第76章 溯時(1)
第75章 溯時 (1)
“什麽?”榮青山喝的半暈不醉的,聽到宋真說要具體講講,也是一陣恍惚,忽然一陣酸楚道,“你想聽嗎?”
宋真看榮青山這個反應正覺得有哪兒沒對,下一秒就眼看着榮青山眼睛更紅了,單手捂臉難受道,“其實很短了,我和她是在一個聚會上認識的,也不能說是認識,就是本來我……”
宋真;“……”
得,搞錯了。
榮青山以為她要他講自己短暫的戀情呢!
“唔,你真的想聽嗎,雖然我也真的好想找個人講講,是女孩子就更好了,畢竟你們女生肯定更懂……”
宋真:“…………”
榮青山眼眉微皺看向宋真,男人眼尾深紅不褪,看得出來內心難過。
想着他平時都是大大咧咧大男生的樣子,宋真讓對方住嘴的話到底沒忍住說出來,緩了緩,心內尤為艱難的,抉擇道:“如果你想說,你就說吧。”
宋真:“說出來,會舒服一點。”
榮青山眼內蓄上一層清淚,說不上來的,苦笑喃喃:“宋老師,你好溫柔啊,我有點明白為什麽竹二那麽喜歡你了。”
宋真愣神,“她……有很喜歡我嗎?”
榮青山醉的迷迷瞪瞪點頭,話語含混。
落在宋真眼內,卻覺得沒什麽時候比這一刻,顯得要更真摯和不設防了。
榮青山:“那當然,你什麽事她都記得,我就沒見過她對別人那麽用心的,這要都不是喜歡,那什麽是喜歡?”
左甜吃飽了,拍了拍肚子,才後知後覺身邊沒人了。
看不到宋真,下意識她目光去找竹歲。
竹歲深陷于前方親朋好友的席面上,被群起攻之,一杯接一杯的喝着酒,看得左甜都龇了龇牙,替她們科長擔憂,照這個勢頭下去,要是醉了,宋真能扛回去嗎?
無解。
轉念又一想,這個問題也不是她這個單身狗該操心的,遂又冷靜的吃了一勺甜品。
是的,今天這個席還提供甜品,好吃的同時,就有點離譜。
但離譜的同時,也真的好吃。
左甜反正小嘴吧唧吧唧的,心滿意足。
再等了會兒,左右不見宋真,左甜站起來去找人了,說不上來的,今天來的除了他們二組的人幾乎全都是alpha和omega,左甜不是很自在,看到宋真她會覺得安定一些。

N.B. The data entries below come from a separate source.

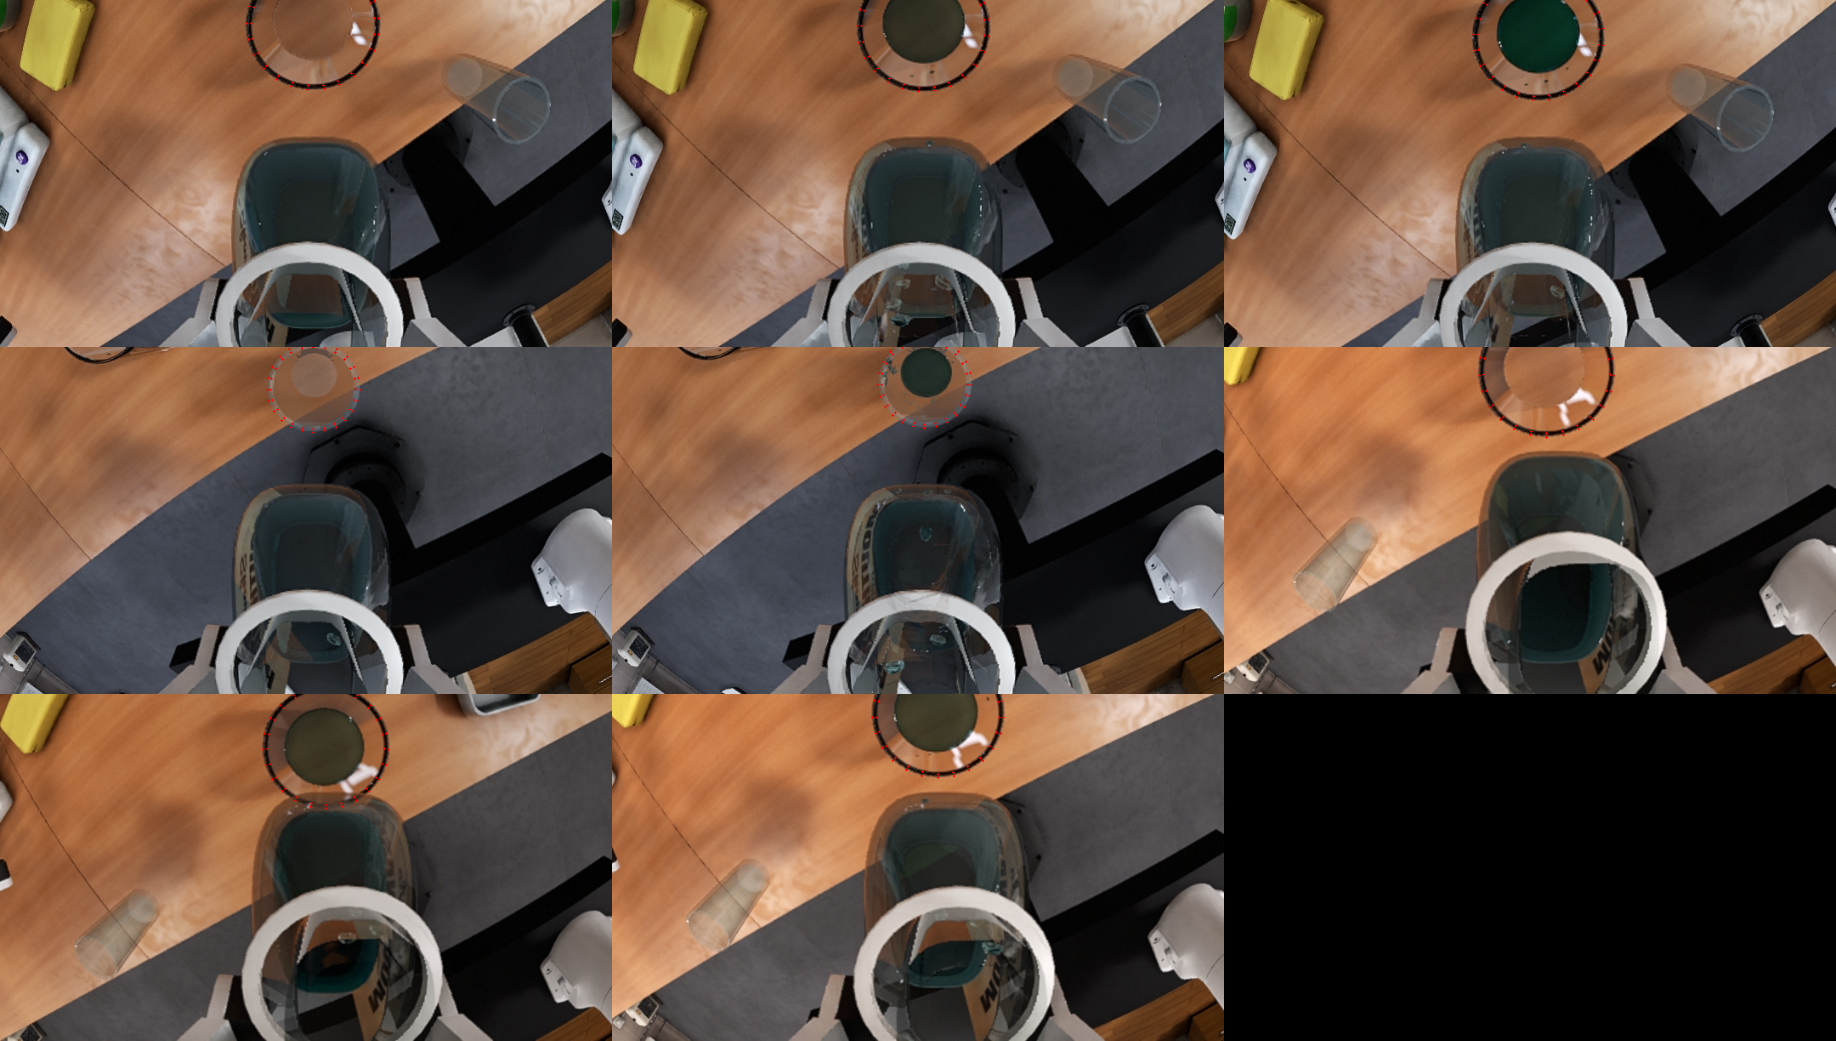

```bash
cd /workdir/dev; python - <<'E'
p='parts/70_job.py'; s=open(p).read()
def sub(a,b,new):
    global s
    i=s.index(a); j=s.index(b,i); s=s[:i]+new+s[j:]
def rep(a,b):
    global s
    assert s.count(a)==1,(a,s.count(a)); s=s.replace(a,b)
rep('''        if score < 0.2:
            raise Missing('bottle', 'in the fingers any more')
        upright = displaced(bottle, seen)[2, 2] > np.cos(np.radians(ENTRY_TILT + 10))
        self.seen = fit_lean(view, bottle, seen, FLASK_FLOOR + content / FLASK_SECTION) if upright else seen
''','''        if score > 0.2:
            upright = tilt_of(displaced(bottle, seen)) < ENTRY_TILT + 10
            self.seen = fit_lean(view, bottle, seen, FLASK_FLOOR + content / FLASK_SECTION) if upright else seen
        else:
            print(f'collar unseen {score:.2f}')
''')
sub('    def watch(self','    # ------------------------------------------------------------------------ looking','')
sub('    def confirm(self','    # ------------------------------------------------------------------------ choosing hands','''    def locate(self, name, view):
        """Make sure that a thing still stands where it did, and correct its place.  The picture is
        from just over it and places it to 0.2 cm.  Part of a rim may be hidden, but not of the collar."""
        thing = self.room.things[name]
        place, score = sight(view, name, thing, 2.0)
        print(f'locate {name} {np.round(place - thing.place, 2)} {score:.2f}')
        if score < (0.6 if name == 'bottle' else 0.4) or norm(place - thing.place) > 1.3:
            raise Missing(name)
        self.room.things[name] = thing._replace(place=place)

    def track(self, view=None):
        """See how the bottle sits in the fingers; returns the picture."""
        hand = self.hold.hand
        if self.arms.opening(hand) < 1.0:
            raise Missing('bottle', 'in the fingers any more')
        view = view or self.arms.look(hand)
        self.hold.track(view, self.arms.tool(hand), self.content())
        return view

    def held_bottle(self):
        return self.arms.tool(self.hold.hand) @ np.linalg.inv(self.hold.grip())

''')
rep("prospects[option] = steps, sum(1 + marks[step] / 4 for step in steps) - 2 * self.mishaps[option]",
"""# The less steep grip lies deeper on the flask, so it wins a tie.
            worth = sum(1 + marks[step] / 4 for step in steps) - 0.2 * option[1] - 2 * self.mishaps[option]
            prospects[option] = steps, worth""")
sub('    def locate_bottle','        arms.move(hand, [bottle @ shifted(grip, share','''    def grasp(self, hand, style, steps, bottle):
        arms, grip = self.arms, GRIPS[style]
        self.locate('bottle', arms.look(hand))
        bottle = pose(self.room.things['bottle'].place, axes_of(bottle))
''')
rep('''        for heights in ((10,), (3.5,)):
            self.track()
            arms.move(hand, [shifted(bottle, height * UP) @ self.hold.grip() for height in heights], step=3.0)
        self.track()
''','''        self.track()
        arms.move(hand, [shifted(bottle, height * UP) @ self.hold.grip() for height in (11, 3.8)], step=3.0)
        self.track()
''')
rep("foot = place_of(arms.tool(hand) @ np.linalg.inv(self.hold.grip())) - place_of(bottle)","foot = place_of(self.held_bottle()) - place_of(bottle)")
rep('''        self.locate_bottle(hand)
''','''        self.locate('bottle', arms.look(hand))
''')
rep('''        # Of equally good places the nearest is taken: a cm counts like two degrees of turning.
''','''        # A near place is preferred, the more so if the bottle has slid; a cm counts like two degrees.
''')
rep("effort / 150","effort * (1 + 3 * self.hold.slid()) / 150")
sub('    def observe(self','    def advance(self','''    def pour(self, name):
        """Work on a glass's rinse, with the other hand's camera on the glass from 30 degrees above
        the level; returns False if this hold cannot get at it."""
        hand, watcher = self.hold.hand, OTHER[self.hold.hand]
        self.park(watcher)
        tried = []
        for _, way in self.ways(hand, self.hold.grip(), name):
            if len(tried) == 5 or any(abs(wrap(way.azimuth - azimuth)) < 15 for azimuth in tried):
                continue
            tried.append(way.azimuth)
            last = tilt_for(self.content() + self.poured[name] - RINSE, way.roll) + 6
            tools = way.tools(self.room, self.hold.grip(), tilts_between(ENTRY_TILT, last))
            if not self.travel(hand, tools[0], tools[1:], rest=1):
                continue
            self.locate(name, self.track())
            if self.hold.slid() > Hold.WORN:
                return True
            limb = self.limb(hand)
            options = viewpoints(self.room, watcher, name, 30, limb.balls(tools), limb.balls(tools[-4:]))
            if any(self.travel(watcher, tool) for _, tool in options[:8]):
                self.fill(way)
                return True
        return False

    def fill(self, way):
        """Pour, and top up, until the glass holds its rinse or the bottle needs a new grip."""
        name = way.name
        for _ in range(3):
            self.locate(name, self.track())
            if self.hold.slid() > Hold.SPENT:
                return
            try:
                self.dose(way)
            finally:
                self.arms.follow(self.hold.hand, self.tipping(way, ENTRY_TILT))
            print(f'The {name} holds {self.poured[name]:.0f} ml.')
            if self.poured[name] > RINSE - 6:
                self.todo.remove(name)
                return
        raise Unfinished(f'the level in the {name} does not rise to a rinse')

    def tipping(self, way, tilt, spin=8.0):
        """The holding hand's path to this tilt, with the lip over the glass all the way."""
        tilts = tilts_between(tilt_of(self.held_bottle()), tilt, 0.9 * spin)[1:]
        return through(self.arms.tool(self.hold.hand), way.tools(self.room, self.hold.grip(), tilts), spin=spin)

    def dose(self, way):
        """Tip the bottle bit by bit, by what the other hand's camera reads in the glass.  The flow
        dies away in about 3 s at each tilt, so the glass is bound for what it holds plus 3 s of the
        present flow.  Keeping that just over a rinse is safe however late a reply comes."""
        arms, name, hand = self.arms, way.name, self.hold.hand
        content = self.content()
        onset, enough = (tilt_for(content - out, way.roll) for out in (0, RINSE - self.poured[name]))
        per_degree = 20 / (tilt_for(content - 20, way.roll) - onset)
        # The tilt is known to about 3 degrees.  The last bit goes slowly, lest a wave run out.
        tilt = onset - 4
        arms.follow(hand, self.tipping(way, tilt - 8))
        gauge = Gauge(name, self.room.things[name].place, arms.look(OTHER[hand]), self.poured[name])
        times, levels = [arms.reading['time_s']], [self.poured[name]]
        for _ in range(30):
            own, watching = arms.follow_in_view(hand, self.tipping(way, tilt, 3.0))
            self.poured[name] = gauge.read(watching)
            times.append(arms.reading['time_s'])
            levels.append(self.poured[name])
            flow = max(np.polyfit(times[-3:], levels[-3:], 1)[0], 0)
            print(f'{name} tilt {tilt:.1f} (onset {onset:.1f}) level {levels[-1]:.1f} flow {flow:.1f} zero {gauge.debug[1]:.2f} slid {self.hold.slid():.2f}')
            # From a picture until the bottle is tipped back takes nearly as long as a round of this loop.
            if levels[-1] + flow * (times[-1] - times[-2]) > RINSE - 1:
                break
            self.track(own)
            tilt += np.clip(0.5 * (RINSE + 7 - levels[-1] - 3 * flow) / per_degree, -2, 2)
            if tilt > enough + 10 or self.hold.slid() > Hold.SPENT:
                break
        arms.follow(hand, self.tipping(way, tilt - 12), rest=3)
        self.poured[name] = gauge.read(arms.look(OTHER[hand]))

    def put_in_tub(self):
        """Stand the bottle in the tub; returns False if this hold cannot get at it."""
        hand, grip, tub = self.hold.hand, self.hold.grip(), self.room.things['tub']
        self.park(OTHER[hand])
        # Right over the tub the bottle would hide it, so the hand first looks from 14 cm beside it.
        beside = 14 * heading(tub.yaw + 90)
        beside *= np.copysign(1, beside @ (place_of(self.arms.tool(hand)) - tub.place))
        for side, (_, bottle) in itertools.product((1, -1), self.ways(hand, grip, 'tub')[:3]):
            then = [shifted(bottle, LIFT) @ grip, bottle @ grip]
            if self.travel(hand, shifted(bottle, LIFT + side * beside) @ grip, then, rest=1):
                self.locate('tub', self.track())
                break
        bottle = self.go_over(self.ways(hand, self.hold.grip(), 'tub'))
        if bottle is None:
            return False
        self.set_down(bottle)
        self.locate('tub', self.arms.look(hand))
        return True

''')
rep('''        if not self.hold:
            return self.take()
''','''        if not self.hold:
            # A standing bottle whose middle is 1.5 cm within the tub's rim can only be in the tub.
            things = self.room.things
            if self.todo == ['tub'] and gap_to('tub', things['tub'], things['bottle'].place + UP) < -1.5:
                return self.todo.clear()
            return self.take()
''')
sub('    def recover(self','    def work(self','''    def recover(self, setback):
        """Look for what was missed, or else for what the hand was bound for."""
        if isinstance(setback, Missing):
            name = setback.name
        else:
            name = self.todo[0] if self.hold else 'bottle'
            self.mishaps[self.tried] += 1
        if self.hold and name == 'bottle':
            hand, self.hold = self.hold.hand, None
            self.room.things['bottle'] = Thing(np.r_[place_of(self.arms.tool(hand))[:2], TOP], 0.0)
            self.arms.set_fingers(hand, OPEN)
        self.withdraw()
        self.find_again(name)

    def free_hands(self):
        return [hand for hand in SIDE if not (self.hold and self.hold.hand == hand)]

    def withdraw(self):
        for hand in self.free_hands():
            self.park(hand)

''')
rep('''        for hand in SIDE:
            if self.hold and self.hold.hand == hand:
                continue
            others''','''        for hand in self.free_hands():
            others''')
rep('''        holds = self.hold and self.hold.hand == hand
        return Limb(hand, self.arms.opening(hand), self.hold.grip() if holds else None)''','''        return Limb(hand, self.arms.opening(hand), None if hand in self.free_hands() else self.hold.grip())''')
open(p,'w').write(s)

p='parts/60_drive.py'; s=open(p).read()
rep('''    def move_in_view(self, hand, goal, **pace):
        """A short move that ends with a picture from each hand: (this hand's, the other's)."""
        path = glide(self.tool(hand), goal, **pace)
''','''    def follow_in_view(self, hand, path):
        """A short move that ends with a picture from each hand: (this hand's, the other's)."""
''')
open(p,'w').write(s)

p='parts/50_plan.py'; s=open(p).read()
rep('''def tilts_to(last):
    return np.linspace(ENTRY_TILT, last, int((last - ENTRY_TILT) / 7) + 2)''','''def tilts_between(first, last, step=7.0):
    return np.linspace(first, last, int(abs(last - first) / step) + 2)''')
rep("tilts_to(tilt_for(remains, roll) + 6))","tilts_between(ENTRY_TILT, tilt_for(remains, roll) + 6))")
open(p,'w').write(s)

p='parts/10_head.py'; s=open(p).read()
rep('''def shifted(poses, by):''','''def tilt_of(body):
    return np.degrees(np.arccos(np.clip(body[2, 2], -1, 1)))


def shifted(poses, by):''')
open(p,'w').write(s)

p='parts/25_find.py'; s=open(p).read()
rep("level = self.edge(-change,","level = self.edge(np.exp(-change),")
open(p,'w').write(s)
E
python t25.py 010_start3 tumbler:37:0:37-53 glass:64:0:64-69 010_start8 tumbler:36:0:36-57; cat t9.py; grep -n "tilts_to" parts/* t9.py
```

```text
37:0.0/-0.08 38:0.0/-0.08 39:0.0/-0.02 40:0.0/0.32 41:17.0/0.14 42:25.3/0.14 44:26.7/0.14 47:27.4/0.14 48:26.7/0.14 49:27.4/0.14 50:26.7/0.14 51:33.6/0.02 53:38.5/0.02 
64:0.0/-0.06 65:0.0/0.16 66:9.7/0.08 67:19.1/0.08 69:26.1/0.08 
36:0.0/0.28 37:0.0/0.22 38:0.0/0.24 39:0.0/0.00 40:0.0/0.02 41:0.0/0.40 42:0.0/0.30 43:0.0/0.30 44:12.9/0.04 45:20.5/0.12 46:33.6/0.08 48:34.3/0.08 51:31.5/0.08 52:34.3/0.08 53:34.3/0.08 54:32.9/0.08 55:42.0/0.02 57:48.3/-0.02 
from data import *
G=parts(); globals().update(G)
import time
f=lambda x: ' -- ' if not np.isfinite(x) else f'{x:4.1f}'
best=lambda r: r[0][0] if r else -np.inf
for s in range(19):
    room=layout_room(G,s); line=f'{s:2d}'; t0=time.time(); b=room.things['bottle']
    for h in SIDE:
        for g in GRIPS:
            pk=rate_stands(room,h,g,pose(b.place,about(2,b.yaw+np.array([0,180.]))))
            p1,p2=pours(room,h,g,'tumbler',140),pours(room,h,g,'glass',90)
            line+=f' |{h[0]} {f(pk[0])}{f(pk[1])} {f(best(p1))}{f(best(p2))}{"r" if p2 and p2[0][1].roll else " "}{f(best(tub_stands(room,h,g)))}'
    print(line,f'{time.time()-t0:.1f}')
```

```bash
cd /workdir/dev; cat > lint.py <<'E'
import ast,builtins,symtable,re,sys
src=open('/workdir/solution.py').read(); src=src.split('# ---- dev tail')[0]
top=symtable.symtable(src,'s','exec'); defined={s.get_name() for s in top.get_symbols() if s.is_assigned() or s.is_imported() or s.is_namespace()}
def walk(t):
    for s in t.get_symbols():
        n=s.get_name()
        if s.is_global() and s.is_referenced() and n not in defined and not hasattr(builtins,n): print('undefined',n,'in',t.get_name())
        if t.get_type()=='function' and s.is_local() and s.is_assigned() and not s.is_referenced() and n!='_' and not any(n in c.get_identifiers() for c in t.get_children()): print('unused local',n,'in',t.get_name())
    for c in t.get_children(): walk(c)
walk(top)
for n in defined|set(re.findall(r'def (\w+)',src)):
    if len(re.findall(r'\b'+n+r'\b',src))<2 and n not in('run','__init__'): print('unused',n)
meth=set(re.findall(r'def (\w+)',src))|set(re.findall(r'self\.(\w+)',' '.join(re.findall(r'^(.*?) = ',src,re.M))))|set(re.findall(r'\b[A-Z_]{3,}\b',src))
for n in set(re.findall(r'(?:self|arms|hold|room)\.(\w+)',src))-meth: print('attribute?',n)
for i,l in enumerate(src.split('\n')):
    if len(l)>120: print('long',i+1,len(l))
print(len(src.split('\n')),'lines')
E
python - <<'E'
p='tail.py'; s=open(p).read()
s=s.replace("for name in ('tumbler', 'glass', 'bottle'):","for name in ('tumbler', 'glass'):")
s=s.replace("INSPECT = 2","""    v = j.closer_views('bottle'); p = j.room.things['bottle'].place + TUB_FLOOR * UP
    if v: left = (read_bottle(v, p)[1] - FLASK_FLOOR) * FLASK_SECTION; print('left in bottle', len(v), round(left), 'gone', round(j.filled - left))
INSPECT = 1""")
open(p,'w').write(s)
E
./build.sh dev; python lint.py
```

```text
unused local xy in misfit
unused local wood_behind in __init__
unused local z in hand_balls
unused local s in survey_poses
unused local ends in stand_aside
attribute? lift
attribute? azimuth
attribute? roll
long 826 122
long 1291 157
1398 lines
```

大廳內沒有,端着小布丁往大廳外走,剛到門口撞着急匆匆進來的人。
左甜一驚,快速退步腳下不穩,眼瞧着要摔倒的時候,一雙手攬住她的腰,将她死死的給定在了原處,左甜大瞪着眼睛,驚魂未定一擡頭,便對上一雙嚴肅的眼睛。
左甜:“……”
近處的許安白微微低着頭,視線落在左甜臉上,抿唇沒說話。
左甜也不知道是距離太近了,還是她沒想到是……總之微妙的,許安白這個悶葫蘆不說話,這麽一會兒,左甜也沒說話,兩個人就在大廳的拐角外定着,被門扉半掩住動作,大廳內是尤為喜慶喧嚣的氣氛,偏偏隔着一道門,他們好像被隔在什麽看不見的角落裏,隐秘的獨享着喧嚣中的安靜。
“站穩了?”到底許安白開了口。
“哦哦哦,好了好了,早好了。”
左甜回過神,往後退了一步,為了掩飾尴尬連連擺手,“那什麽,剛才太急了,哈,哈哈,你說你,走路都沒聲兒的……我……”
亂七八糟不知道說了什麽,左甜自己都不好意思回想,說完就舀了勺布丁放嘴裏別開眼。只要她不尴尬,尴尬的就是別人。
邊吃邊最後嘀咕,“還好,吃的沒事。”
“我那個還沒吃,你喜歡我給你。”許安白驟然開口。
“真的嗎?好啊。”左甜一瞬回頭,眼睛發亮。
答應完覺得沒對,左甜擺手,“我是出來找宋真,不說了,我……”
轉頭還沒走出去兩步,正撞上迎面走來的榮青山,左甜順勢多問了一句,“哎,榮少,你看到真真沒有啊?”
沒成想榮青山還真知道,“看到了啊,剛還陪我呢,在……在……”
滿臉通紅的榮青山一看狀态就不正常,左甜心裏打鼓,不知道醉鬼還能不能把話說清楚,心裏正捏着汗,榮青山話憋出來了,“說是想自己在花園走走,靜一靜。”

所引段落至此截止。